On board, Golden Princess retains much of the design of Grand Princess, aside from several changes. Instead of the slanted bulkheads of the tiered decks below her sister ship's navigation bridge, she has flat bulkheads. Additionally, in order to reduce the ship's weight, she features a modified stern made of lighter materials, particularly in the "handle," which housed the ship's nightclub.

==Service history==
===Golden Princess===
In January 1998, Princess announced it was ordering two additional Grand-class ships at a cost of approximately US$425 million each from Italian shipbuilder Fincantieri for delivery in 2001.

The first ship, named Golden Princess, was floated out on 31 August 2000 at Monfalcone. She sailed her maiden voyage on 16 May 2001. She was originally planned to be christened by Jane Seymour on 12 October 2001, but was later christened by Merlisa George, Miss US Virgin Islands 2002, on 17 April 2002 in Saint Thomas.

====COVID-19====
The 2019–2020 season marked the last active season that the ship sailed as Golden Princess. She began with weekly Alaska voyages in summer 2019 before returning to Melbourne in fall 2019. In March 2020, during a round-trip sailing from Melbourne to New Zealand amid the COVID-19 pandemic, three passengers were quarantined onboard after one was suspected of having the coronavirus when they began developing symptoms. At the time of the announcement, the ship was bound for Akaroa and proceeded to anchor in Akaroa Harbour to allow for medical officials to test the guests, who ultimately tested negative. The remainder of the voyage was subsequently cancelled and the ship was cleared to return to Melbourne, following the Australian government's ordinance for all cruise ships to return to their homeports. The ship returned on 19 March 2020 and all guests finally disembarked around 6:00pm after some of the guests were tested earlier in the day, and none of those tests returned positive. Golden Princess was scheduled to perform a full season of Alaska voyages from Los Angeles in summer 2020 and a final transpacific crossing to Singapore in fall 2020, but due to the pandemic, all sailings of the ship were suspended. There were rumors of the vessel possibly being sold for scrap instead of being transferred to P&O Australia, but Carnival Corporation denied the rumors and later did transfer the vessel.

===Pacific Adventure===
P&O Cruises Australia, as a part of its "fleet enhancement plan." The new ship, scheduled for delivery in 2019, would become P&O's first-ever new-build vessel and its largest ship overall in the fleet. However, in December 2016, the order for the new ship was transferred to sister brand Carnival Cruise Line (CCL) in exchange for joining the P&O fleet instead. In a statement, P&O president Sture Myrmell conceded that the market's current infrastructure and its anticipated pace of development would be inadequate to support the brand's earlier, more ambitious expansion goals.

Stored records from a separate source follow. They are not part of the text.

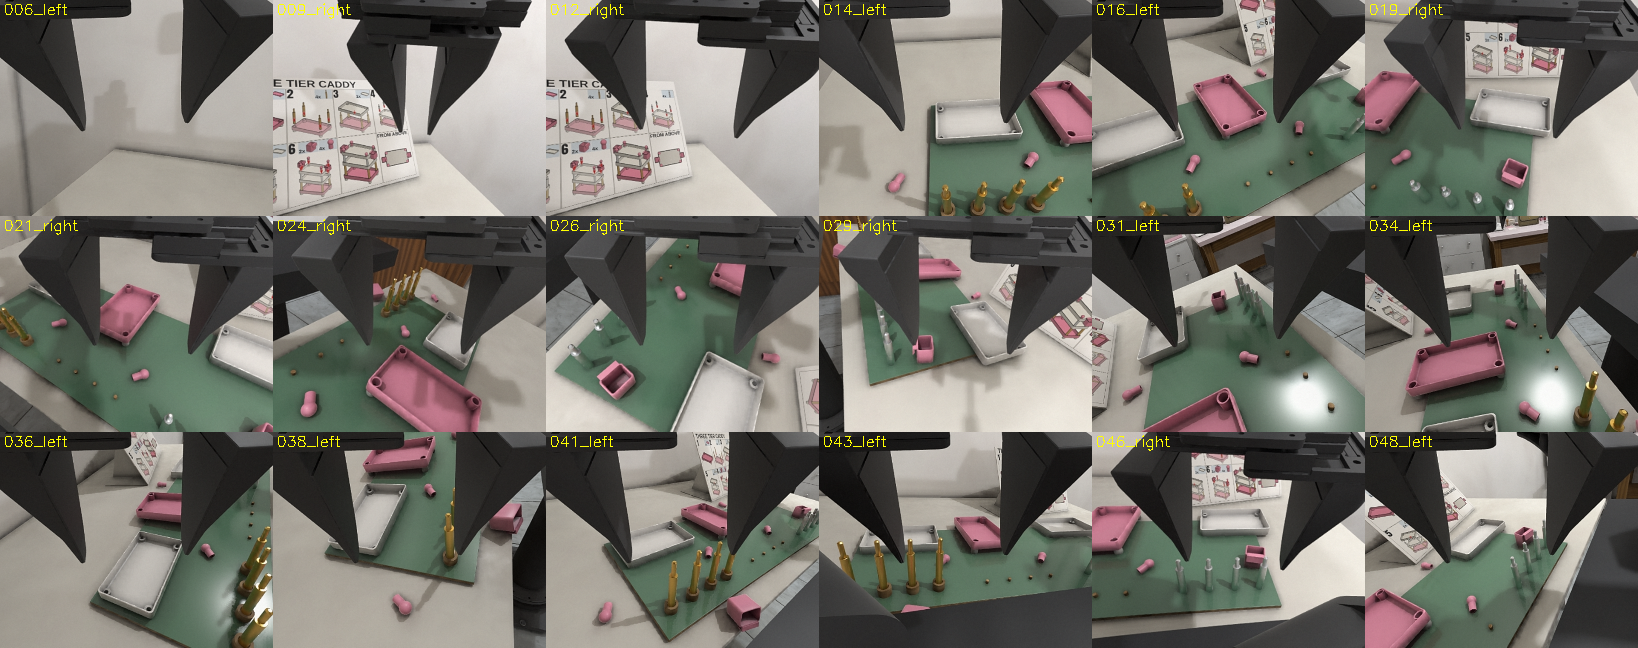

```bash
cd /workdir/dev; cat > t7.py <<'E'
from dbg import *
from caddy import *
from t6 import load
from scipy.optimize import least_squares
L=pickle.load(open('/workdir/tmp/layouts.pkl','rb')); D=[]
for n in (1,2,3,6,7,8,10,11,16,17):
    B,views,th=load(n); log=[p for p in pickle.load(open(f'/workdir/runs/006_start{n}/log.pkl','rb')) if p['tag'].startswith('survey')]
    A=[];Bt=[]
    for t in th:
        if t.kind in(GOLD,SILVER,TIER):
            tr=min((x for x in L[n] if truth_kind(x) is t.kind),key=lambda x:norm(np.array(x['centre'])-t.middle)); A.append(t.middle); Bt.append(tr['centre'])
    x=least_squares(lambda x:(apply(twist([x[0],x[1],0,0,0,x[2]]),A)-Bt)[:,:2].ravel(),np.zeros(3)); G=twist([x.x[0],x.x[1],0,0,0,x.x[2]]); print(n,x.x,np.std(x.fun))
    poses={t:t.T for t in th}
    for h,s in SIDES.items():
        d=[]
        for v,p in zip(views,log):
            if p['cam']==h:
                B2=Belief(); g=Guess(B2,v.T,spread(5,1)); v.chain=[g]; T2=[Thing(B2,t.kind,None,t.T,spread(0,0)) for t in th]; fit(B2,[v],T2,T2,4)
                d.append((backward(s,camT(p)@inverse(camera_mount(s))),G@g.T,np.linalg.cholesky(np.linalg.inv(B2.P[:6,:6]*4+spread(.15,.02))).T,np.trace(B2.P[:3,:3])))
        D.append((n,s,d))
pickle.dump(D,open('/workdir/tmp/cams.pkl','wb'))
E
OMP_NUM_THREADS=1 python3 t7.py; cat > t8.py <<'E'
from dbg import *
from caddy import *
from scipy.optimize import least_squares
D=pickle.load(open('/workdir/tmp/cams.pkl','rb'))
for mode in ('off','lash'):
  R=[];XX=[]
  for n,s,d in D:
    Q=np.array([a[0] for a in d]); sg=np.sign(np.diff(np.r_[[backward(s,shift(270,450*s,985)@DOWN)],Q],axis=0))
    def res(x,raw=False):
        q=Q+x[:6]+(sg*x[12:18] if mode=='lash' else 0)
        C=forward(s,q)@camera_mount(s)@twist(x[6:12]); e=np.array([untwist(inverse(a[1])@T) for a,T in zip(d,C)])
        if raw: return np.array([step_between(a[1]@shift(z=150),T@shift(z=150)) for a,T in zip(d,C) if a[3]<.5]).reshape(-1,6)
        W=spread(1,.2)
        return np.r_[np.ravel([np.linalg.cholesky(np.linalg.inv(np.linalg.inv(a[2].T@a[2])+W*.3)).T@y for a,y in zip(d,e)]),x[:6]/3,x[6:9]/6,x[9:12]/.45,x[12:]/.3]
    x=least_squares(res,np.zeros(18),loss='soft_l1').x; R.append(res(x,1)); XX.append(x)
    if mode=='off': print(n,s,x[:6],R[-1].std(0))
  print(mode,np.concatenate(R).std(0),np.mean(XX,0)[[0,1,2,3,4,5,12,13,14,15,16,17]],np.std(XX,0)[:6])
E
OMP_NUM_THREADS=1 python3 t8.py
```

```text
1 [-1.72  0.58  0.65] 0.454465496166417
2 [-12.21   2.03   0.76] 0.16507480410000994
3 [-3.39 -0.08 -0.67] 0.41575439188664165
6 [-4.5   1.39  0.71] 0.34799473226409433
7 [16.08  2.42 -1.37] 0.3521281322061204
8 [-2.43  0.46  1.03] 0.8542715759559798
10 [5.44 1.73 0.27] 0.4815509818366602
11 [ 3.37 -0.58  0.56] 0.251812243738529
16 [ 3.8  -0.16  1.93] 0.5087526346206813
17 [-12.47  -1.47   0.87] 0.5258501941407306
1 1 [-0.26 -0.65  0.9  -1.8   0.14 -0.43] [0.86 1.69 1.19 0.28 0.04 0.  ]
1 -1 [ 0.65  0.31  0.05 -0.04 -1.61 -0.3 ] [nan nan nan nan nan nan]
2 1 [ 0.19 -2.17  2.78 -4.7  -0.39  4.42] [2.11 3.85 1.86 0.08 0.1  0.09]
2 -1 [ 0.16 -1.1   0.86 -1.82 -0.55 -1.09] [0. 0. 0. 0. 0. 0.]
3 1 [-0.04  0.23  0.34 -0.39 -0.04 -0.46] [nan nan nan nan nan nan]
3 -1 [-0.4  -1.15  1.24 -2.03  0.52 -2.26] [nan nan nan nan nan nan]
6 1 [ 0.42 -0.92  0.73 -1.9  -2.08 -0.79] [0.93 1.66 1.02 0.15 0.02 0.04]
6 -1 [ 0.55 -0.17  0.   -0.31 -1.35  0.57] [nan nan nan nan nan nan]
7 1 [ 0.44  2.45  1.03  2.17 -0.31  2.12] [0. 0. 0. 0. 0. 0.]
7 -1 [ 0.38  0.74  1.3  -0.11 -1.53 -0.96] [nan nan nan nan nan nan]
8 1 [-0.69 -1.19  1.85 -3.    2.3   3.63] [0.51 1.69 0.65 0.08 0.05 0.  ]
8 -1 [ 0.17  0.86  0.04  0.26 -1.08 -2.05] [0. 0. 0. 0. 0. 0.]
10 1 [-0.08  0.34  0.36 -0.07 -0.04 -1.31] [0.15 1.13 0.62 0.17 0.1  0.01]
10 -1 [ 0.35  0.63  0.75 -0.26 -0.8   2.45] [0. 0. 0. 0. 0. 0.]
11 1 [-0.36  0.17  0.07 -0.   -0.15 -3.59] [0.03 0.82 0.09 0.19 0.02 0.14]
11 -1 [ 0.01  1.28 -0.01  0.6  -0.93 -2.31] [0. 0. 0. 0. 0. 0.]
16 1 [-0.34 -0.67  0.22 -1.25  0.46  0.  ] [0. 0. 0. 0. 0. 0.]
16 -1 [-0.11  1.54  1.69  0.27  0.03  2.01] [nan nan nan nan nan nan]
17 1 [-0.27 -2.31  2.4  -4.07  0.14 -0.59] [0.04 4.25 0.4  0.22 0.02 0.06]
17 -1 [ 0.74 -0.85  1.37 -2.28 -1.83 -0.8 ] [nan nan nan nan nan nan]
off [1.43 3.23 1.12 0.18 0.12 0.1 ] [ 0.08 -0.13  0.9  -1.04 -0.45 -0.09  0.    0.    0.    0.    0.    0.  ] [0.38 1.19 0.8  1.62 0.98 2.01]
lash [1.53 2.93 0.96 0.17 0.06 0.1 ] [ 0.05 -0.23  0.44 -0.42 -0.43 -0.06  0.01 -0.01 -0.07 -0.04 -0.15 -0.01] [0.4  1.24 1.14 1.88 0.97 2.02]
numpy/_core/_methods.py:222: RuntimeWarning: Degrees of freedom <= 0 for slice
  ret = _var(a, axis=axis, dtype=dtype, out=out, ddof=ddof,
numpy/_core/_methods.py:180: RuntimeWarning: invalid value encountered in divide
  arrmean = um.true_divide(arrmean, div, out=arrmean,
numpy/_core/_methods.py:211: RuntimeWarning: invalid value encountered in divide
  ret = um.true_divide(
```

But in September 2017, Carnival issued a further fleet realignment, announcing Golden Princess would transfer to P&O, with Carnival Splendor continuing to operate for CCL. In September 2018, after hosting an online naming contest, P&O announced Golden Princess would be renamed Pacific Adventure and debut in October 2020, featuring modified accommodations and onboard facilities designed in-line with the P&O brand.

In October 2018, P&O unveiled the inaugural schedule for Pacific Adventure, with cruises of various lengths from Australian ports, visiting New Zealand, Fiji, Papua New Guinea, and other destinations in Oceania, beginning in October 2020. However, the COVID-19 pandemic led P&O to halt its operations, and this delayed the ship's debut until 2022. Australian cruises were suspended in March 2020, with the ban finally being lifted on 17 April 2022. The ship was transferred in October 2020, but she did not enter service until 2022 because of the COVID-19 pandemic.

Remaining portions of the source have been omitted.